私たちは眠っている間に、コップ一杯ほどの汗をかくと言われており、睡眠中の発汗は誰にでも起こる生理現象のひとつです。しかし、あまりに寝汗がひどい場合は、多汗症の疑いがあります。自分がどんな寝汗をかいているか、この機会にチェックしてみましょう。
今回は、一般的な寝汗と多汗症の違いについてご紹介します。
一般的な「寝汗」とは
私たちが眠りにつく直前、視床下部にある発汗中枢は、脳細胞の働きを抑えるために体温を下げようとして汗をかかせます。これは、深い眠りに誘うための自然な発汗です。
また、レム睡眠の状態にあるときに、激しく感情を揺さぶられるような夢を見ると、中枢神経が刺激され、汗をかきます。レム睡眠は朝方に向けて増加するため、「コワイ夢を見て、朝起きたら汗びっしょり」という事態が起こるのです。

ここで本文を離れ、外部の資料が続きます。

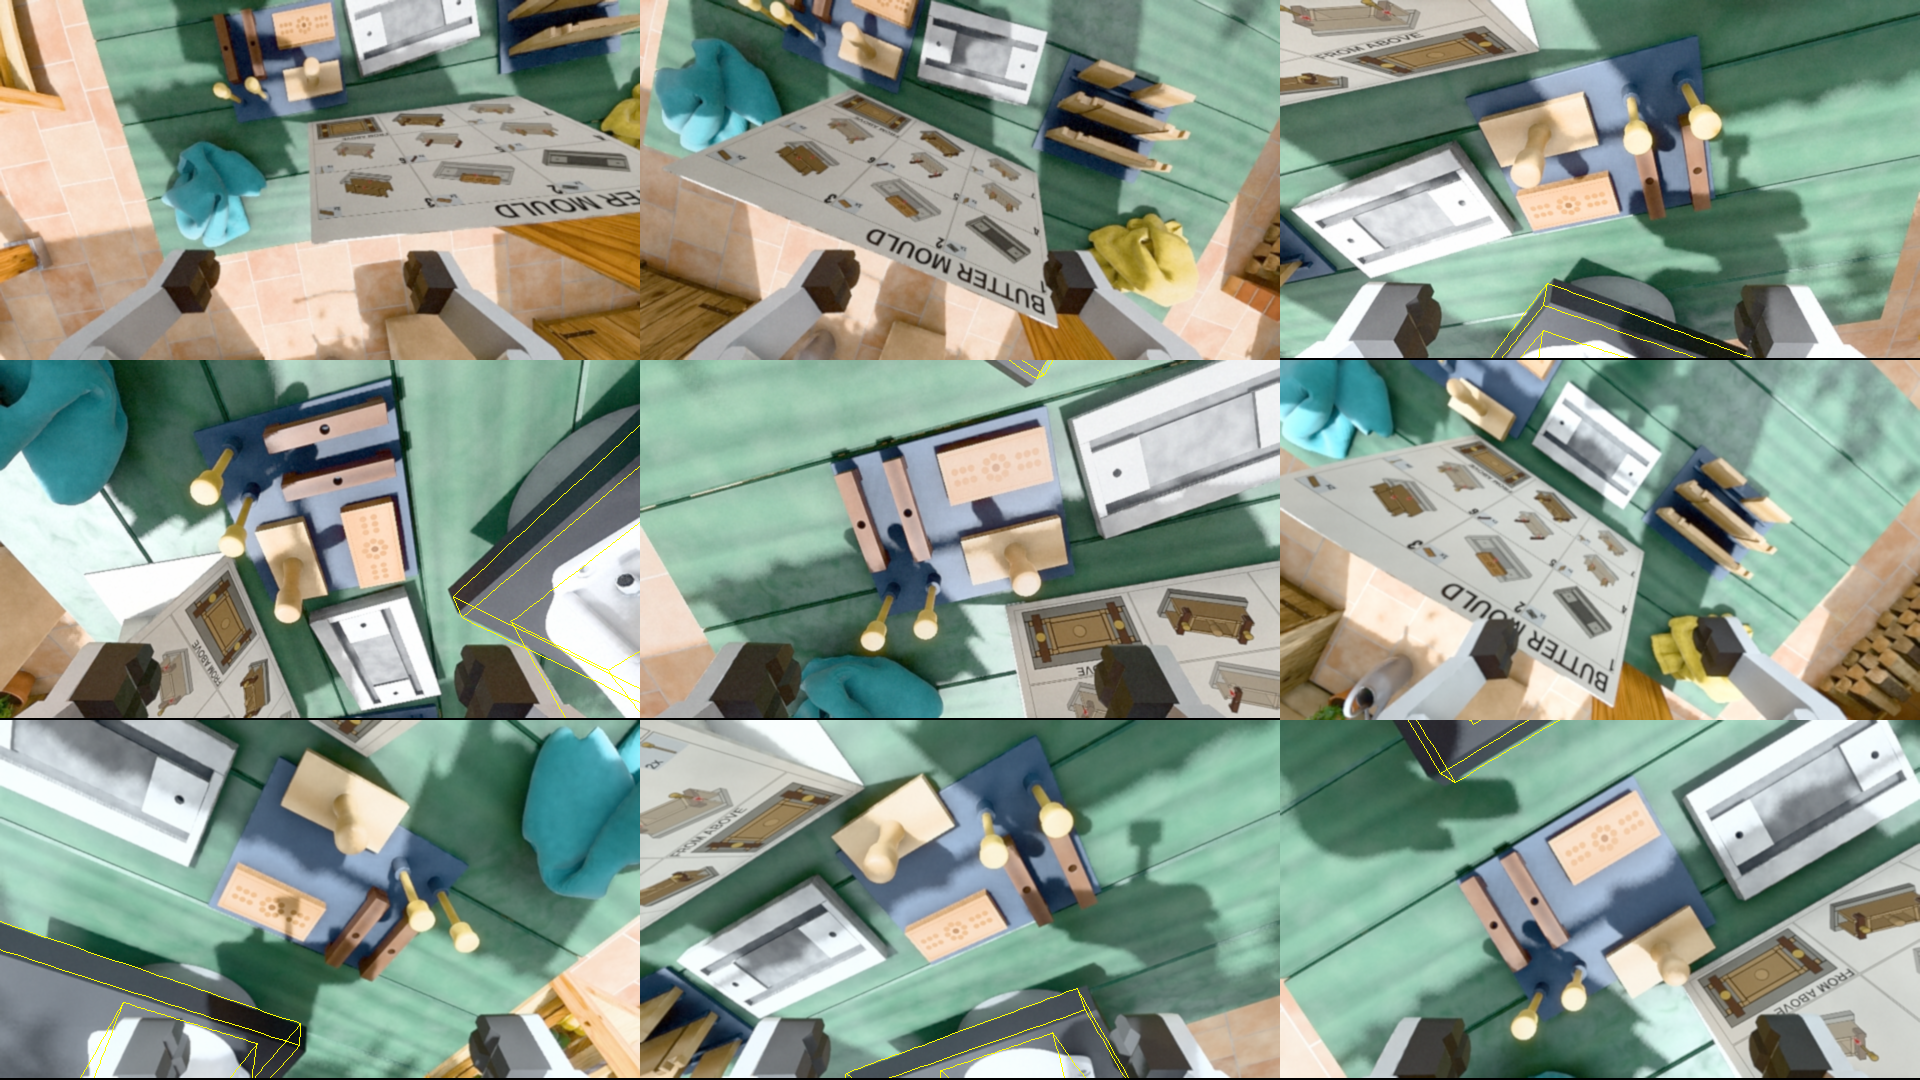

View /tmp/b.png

もちろん、これは病気ではありません。これらの発汗は、人間にとって自然な生理現象であり、私たちの体が正常に働いている証なのです。
多汗症の「寝汗」は何が違うの?
眠る直前や朝方にかく寝汗は、健康な人に起こる自然現象です。しかし多汗症の場合は、真冬でもパジャマがじっとりと濡れるほど、大量の汗をかいてしまいます。眠っている最中に、頭や首、胸、腰の周りなどから持続的に大量にかく汗を、盗汗(とうかん)と言います。
軽度の盗汗は、健康な汗でサラサラしているのに比べ、重度の盗汗は粘度が高く、ベトベト、ネバネバとしているのが特徴です。多汗症の人がかく寝汗は、重度の盗汗であることが多いと言われています。
イヤなベトベト汗「重度の盗汗」の原因は?
盗汗は、血漿(けっしょう:血球を除いた液体成分)を多く含んだ濃度の高い汗です。そのために蒸発しにくく、時間が経過してもベトベトとした感触が残っています。さらに、大量の汗と一緒に体内のミネラル分が放出されてしまうため、寝起きにも関わらず疲労を感じることがあるのです。
盗汗の原因としては、自律神経失調症や更年期障害などがあげられます。これらの病気が、体温調節機能をつかさどる中枢神経の働きを乱し、多汗の症状を引き起こすとされています。自分の寝汗に不安を感じる方は、病院に相談すると良いでしょう。
多汗症による寝汗を防ぐには
過度な寝汗には、精神安定剤などによる「薬物治療」や、カウンセリングによる「精神分析療法」、レーザーや高周波によって汗を出すエクリン腺の働きを抑制する治療など、さまざまな改善方法があります。
そのほかの自分でできる治療法としては、自律神経の動きをコントロールする「自律訓練法」や、脳と心を落ち着つかせるための「呼吸法」などが知られています。
また、多汗症を気にするあまり、「汗をかくのがイヤだから」と水分を控えてしまう人がいますが、これは絶対にNG!体の水分が減ると、余計にベトベトした汗が出るだけでなく、脱水症状を引き起こす危険性もあります。
ひとくちに寝汗と言っても、原因や治療法はさまざまですので、自分に合った改善方法を探すことが大切です。汗をかきやすい体質の人は改善が難しい場合もありますが、気にしすぎないことも治療のひとつ。
なるべく前向きに捉えるよう心がけましょう。